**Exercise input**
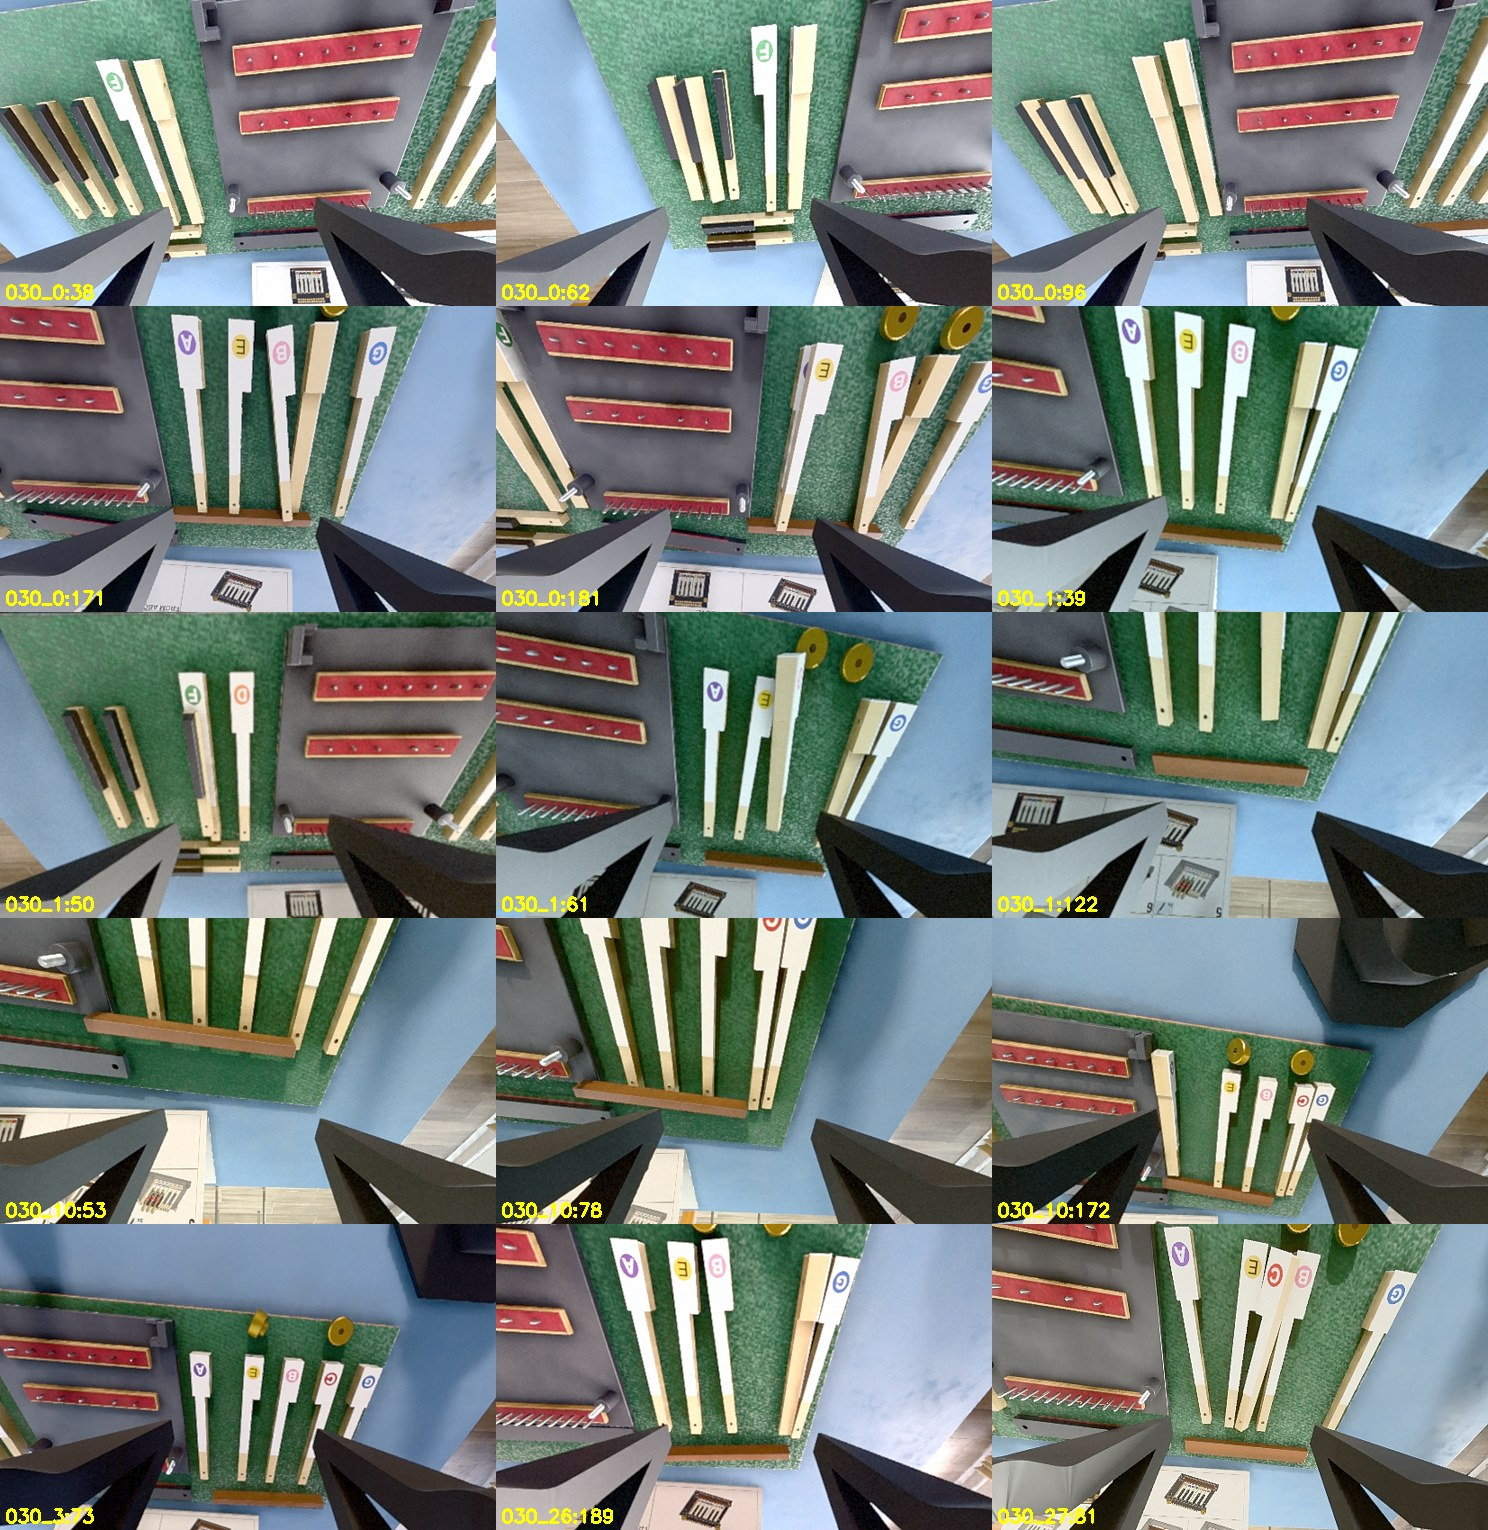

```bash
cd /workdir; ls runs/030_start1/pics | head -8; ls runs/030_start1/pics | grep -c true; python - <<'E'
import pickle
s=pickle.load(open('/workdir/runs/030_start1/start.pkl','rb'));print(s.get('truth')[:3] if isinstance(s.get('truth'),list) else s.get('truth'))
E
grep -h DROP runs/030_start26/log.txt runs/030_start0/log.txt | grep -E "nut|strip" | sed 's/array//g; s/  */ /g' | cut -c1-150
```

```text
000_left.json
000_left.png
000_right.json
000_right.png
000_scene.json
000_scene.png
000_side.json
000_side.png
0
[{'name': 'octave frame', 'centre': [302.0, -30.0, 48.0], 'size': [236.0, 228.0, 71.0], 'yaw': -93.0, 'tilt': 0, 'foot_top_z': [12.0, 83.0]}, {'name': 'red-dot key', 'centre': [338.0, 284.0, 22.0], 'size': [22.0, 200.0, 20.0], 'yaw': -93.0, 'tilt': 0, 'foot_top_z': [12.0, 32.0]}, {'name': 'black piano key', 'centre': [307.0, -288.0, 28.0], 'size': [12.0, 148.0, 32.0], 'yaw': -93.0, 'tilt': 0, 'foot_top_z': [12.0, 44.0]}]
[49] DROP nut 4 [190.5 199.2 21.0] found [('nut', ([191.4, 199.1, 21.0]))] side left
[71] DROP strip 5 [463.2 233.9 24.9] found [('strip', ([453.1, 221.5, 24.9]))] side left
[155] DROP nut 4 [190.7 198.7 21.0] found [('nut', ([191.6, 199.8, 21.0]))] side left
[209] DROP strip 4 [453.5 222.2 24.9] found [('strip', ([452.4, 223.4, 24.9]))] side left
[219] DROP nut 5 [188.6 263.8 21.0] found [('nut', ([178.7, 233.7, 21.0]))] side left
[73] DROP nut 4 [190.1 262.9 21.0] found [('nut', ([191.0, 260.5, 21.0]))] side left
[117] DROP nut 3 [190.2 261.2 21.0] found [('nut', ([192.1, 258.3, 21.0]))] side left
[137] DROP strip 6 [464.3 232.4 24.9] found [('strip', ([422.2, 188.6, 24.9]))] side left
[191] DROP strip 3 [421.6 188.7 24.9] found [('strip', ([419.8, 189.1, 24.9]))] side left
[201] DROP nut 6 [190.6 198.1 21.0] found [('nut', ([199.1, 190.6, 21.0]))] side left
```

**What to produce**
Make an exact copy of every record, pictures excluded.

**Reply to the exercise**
```bash
cd /workdir; ls runs/030_start1/pics | head -8; ls runs/030_start1/pics | grep -c true; python - <<'E'
import pickle
s=pickle.load(open('/workdir/runs/030_start1/start.pkl','rb'));print(s.get('truth')[:3] if isinstance(s.get('truth'),list) else s.get('truth'))
E
grep -h DROP runs/030_start26/log.txt runs/030_start0/log.txt | grep -E "nut|strip" | sed 's/array//g; s/  */ /g' | cut -c1-150
```

```text
000_left.json
000_left.png
000_right.json
000_right.png
000_scene.json
000_scene.png
000_side.json
000_side.png
0
[{'name': 'octave frame', 'centre': [302.0, -30.0, 48.0], 'size': [236.0, 228.0, 71.0], 'yaw': -93.0, 'tilt': 0, 'foot_top_z': [12.0, 83.0]}, {'name': 'red-dot key', 'centre': [338.0, 284.0, 22.0], 'size': [22.0, 200.0, 20.0], 'yaw': -93.0, 'tilt': 0, 'foot_top_z': [12.0, 32.0]}, {'name': 'black piano key', 'centre': [307.0, -288.0, 28.0], 'size': [12.0, 148.0, 32.0], 'yaw': -93.0, 'tilt': 0, 'foot_top_z': [12.0, 44.0]}]
[49] DROP nut 4 [190.5 199.2 21.0] found [('nut', ([191.4, 199.1, 21.0]))] side left
[71] DROP strip 5 [463.2 233.9 24.9] found [('strip', ([453.1, 221.5, 24.9]))] side left
[155] DROP nut 4 [190.7 198.7 21.0] found [('nut', ([191.6, 199.8, 21.0]))] side left
[209] DROP strip 4 [453.5 222.2 24.9] found [('strip', ([452.4, 223.4, 24.9]))] side left
[219] DROP nut 5 [188.6 263.8 21.0] found [('nut', ([178.7, 233.7, 21.0]))] side left
[73] DROP nut 4 [190.1 262.9 21.0] found [('nut', ([191.0, 260.5, 21.0]))] side left
[117] DROP nut 3 [190.2 261.2 21.0] found [('nut', ([192.1, 258.3, 21.0]))] side left
[137] DROP strip 6 [464.3 232.4 24.9] found [('strip', ([422.2, 188.6, 24.9]))] side left
[191] DROP strip 3 [421.6 188.7 24.9] found [('strip', ([419.8, 189.1, 24.9]))] side left
[201] DROP nut 6 [190.6 198.1 21.0] found [('nut', ([199.1, 190.6, 21.0]))] side left
```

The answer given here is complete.